In a similar vein of books that hit close to home in some way, I read A Confederacy of Dunces because Kiwi Farms (and I think other Alt Right sites before it) pitched it as being an absurdist adventure of someone who is bascially Alt-Right decades before the Internet. It is. Now, I never enjoyed it near as much as most people do. I just didn't, I'm sorry. But I DID enjoy it, quite a bit. ACoD is the author's love letter to 20th Century New Orleans, not a touristy French voodoo New Orleans but an authentic version that would have to come from a local. It's got a tragic story, too. The guy died (suicide, I think it was?) young and his mother knew it was gold and she insisted, as much as a tribute to his memory, that it be published. You can tell that his "hero" is drawn as a sort of grotesque, exaggerated parody of himself. The Virgin Ignatius Riley is a fat pretentious sperg with an obsession with Medieval philosophy and society. He judges the entire world around him through the bizarre lens of the kind of person who would give a fuck what the Byzantines are. He is m'lady and deus vult incarnate, but he can't deus vult effectively because the slightest inconvenience sets his "valves" to spazzing out. He is a glutton, a sloth, an absolute moral reprobate. A weird little racist and sexist and Catholic moralist that is arrested for buying porn and who the love of his life is a Jewish Communist slut. Along the way his rambling adventure to Get a Job so he doesn't have to live off Mommy's Tendies introduces him to a wide range of people that all fall under the description of "normalfaggot" but are just as deranged and weird in their own normalfaggot ways.

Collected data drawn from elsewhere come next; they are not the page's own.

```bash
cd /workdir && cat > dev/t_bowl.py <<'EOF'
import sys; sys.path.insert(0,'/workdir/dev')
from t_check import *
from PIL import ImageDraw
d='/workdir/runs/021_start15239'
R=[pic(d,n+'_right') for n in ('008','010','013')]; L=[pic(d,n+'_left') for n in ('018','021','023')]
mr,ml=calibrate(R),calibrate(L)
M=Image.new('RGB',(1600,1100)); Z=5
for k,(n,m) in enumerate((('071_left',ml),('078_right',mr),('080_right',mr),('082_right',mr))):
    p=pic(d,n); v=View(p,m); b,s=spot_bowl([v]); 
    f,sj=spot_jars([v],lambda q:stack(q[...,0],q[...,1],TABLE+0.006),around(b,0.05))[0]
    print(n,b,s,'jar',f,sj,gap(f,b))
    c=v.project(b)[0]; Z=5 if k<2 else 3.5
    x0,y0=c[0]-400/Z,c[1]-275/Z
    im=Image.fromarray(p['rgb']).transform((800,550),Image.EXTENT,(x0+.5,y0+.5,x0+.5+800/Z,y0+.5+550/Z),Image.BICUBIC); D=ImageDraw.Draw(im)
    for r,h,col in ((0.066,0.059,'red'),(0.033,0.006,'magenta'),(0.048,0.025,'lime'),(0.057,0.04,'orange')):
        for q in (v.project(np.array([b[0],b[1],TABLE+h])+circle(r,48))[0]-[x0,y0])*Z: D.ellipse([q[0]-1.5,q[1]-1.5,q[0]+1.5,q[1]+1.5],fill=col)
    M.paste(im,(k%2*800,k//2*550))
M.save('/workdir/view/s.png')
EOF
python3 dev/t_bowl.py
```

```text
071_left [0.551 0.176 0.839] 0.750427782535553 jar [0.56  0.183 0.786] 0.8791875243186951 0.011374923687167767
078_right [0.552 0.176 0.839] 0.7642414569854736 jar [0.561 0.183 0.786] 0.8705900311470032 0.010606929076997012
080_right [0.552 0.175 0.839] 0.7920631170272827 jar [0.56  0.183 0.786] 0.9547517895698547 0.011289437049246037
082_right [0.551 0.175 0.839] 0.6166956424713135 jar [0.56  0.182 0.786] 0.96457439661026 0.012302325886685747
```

Honestly I've pumped myself up to go read it again. It's a cult classic for a reason. My favorite part was the Crusade for Moorish Dignity (he decides to go unionize the "Moors" (Louisiana black folks) or something like that.
There's is a little (let's be honest, a lot) of Ignatius Reilly in all of us here. That's VERY BAD.
- ALIEN IN A SMALL TOWN
- THE THREE-BODY PROBLEM
- THE UNINCORPORATED MAN
- THE MOON IS A HARSH MISTRESS
- DELTA-V
I don't feel like going in super great detail with these. Delta-v is a great little book that feels like The Right Stuff meets The Martian. It's a race to be the first to mine an asteroid. A cave diver gets recruited, after saving some people, and is selected after a brutal boot camp. The mission: a top secret mission to beat the company's rivals. Billionaire tech bro space race. Everything goes to Hell. There's nothing special, I just really, really enjoyed reading it. One of few novels (and the other one is in this list) where law, in this case real life space law, plays a major role in the plot.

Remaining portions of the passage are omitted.